Production itself is in large part entrusted to professional musicians, the lăutari, the majority of whom are Gypsies. They may be local or may travel from outside the village in order to perform. In everyday life, musical events occur relatively infrequently. Certain events in village life still bring traditional music to the fore. These are nunta (marriage, înmormântarea (burial), botezul (baptism), colindatul (wassailing/carol singing), certain fertility rituals related to the starting and finishing of agricultural work, invocation and prolongation of rain and the changing of the seasons. Participants in these events succumb easily to the atmosphere generated by this music, but its influence is felt only as long as the occasion lasts. These ceremonies have obligatory songs with specific significance, performed in places and at moments which are predetermined. There also exist sets of pieces from which people choose, during the more relaxed moments of the ritual, those they consider more appropriate for the situation.

During mourning and the more important Christian holidays (Easter, Christmas and the days of Sts Peter, Paul and Mary) singing was forbidden (now it is simply not recommended practice). By contrast, during many holidays, even if music and dance are not obligatory, they are still considered the most appropriate employment of the villagers’ time. Dancing to instrumental music is reserved almost exclusively for men. Laments are the preserve of women.
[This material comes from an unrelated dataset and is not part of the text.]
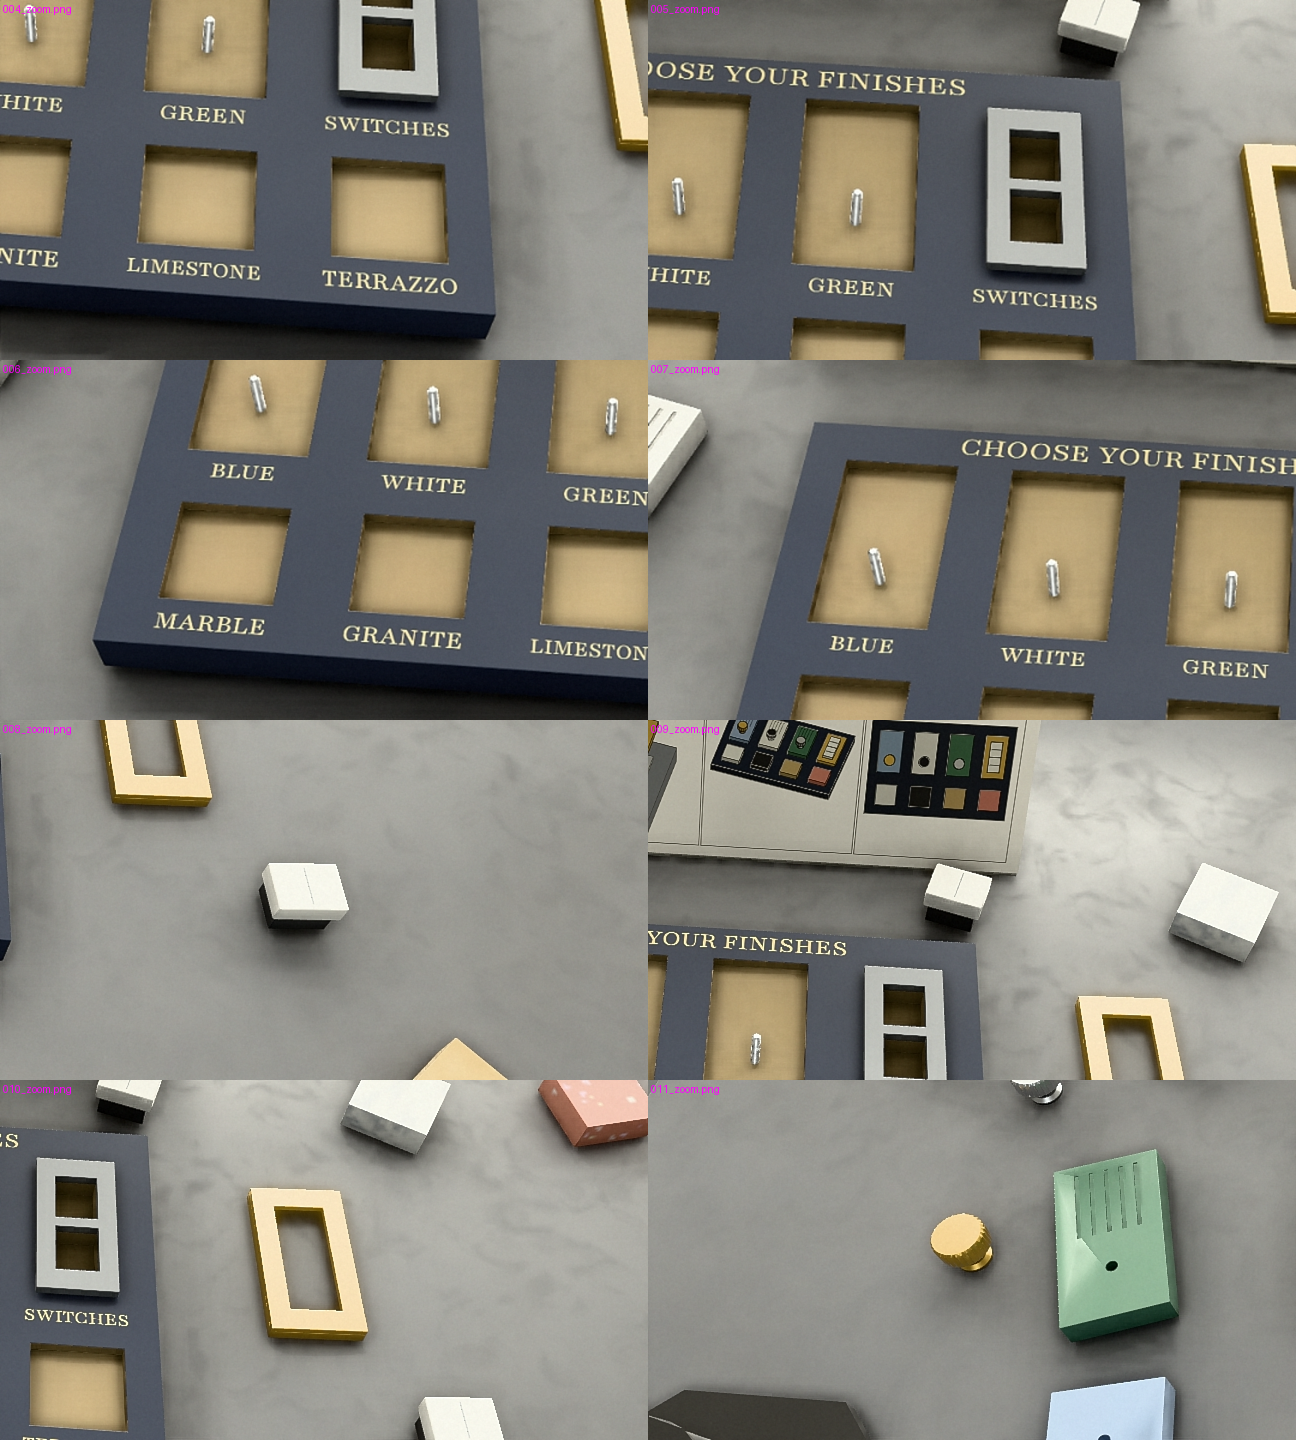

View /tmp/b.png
Everyone may sing, but only in certain circumstances, depending on age, gender and marital status. Young boys and men sing in the village streets; the girls in the pastures, in gardens, in wedding processions and among themselves; women at their work and singing lullabies to their children; old people, less often, in the home. People remain aware of the norms of musical performance, even if it inconveniences them. It is expedient to know what is required to maintain good relations with the community and to be a villager worthy of respect.

Romanian traditional music is monodic. The only forms of heterophony used in the 18th and 19th centuries have been the drones of the cimpoi (bagpipe) and the double flute and that resulting accidentally from unison or antiphonic ritual singing. Villagers make use of groups of lăutari. These groups are known as tarafuri (sing. taraf, a small ensemble of musicians, with or without vocalists). The tarafuri fit their melodies into a Western European influenced harmonic backdrop. They have enriched the relatively limited timbral range of Romanian music with instruments imported, via mostly urban channels, from the East and the West, e.g. the violin, cobza (kobsa) and ţambal (zither/dulcimer).
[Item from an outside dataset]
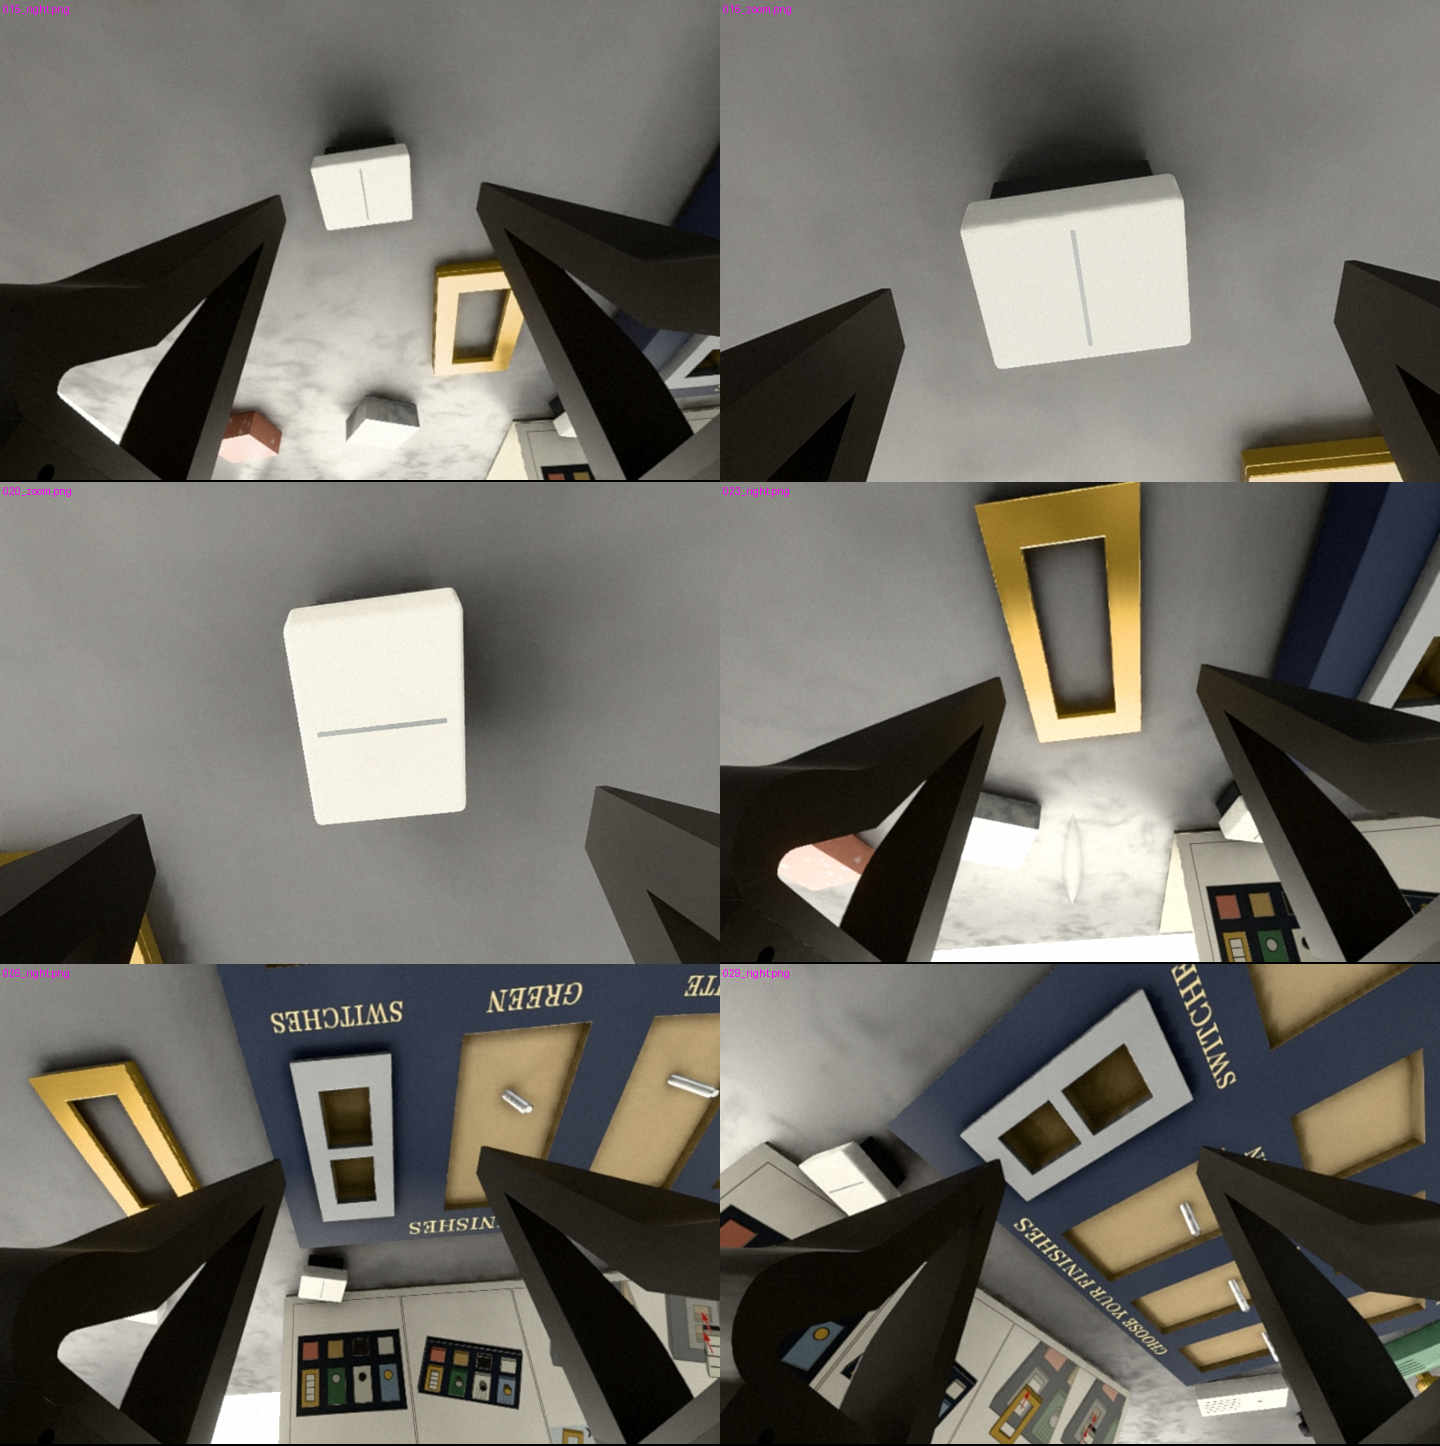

Vocal and instrumental musics are performed separately or in various combinations: e.g. voice with, or alternating with, an instrument (commonly flute or violin); a group of voices (male, female or mixed) and an instrument; and voice or voices with instruments (taraf). Alternation and superimposition are possible, through shared structures for both vocal and instrumental musics. It would be unwise to attempt to quantify vocal in relation to instrumental music. It is evident, however, that in the regions in which traditional music is more seriously affected by urbanization, the performance of vocal music has virtually ceased, while the instrumental forms have continued with much greater vigour. Instrumental music has even taken over some of the material previously belonging to vocal music, saving it from extinction. People still use traditional instrument, albeit less often than in the past (see §(iv) below).

The perpetuation of traditional music is greatest in the tarafuri and by the lăutari. Instrumental music appears to have greater persistence, or inertia, despite the fact that vocal music possesses the advantage of being available to all. In certain areas, however, the use of musical instrument is forbidden during significant moments of a ceremony (to do with marriage, death or agriculture). There the rural community takes on the task of resolving the everyday problems of existence through song.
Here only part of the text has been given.